(Bruselas) – Los atentados con explosivos perpetrados en el aeropuerto Zaventem y el metro de Bruselas el 22 de marzo de 2016 constituyen actos de violencia absolutamente despreciables, señaló hoy Human Rights Watch. Los ataques dejaron un saldo de decenas de muertos y un número mucho mayor de heridos, según fuentes oficiales. Al momento de redacción de esta nota, ningún grupo se había atribuido responsabilidad por el hecho.

En los últimos 10 días, mortíferos ataques también acabaron con la vida de numerosas personas y decenas han resultado heridas en Turquía y Costa de Marfil.

Un hombre coloca una bandera belga en memoria de las víctimas de los ataques en Bruselas, Bélgica el 22 de marzo de 2016.

© 2016 Reuters

“Nuestros pensamientos están con todos aquellos que han perdido a seres queridos, y con las numerosas víctimas de estos actos aberrantes y deleznables”, indicó Lotte Leicht, directora para asuntos de la Unión Europea de Human Rights Watch. “En este momento de horror, estos agravios a nuestros principios más fundamentales nos dan incluso mayores motivos para proteger los derechos humanos y el estado de derecho”.

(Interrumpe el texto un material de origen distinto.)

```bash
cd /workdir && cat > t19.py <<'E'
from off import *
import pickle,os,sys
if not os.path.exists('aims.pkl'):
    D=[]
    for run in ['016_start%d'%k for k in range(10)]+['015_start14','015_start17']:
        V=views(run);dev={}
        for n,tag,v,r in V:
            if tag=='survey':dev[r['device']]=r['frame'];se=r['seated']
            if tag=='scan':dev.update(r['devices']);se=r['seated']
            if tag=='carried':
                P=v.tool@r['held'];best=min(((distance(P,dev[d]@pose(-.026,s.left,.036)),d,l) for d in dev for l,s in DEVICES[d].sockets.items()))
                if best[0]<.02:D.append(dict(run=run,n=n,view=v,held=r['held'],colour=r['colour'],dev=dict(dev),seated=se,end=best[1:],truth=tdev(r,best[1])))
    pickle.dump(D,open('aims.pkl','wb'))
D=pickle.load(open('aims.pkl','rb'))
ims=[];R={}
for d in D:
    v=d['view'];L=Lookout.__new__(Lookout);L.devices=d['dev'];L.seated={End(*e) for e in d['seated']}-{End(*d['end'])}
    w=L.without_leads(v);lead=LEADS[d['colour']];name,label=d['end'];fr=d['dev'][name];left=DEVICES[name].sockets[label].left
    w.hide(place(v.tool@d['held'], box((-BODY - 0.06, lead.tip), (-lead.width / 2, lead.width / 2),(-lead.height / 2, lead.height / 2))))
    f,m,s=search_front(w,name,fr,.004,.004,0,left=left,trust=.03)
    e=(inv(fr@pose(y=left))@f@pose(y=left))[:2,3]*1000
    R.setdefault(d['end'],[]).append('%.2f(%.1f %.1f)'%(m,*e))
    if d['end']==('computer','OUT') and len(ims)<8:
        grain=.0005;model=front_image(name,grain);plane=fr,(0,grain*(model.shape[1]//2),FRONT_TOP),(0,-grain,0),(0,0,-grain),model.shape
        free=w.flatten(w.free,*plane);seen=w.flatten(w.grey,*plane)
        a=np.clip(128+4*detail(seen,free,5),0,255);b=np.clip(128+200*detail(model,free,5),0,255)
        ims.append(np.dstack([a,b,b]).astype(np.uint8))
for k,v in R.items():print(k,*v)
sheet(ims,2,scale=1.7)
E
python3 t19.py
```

Human Rights Watch instó a las autoridades belgas a responder mostrando un férreo compromiso con el estado de derecho y los derechos humanos en sus acciones para prevenir otros atentados y posibles actos de represalia contra comunidades y personas.

“Debemos proteger los principios de derechos humanos que están siendo violentados por los extremistas”, observó Leicht. “Ese es el desafío común que tenemos por delante”.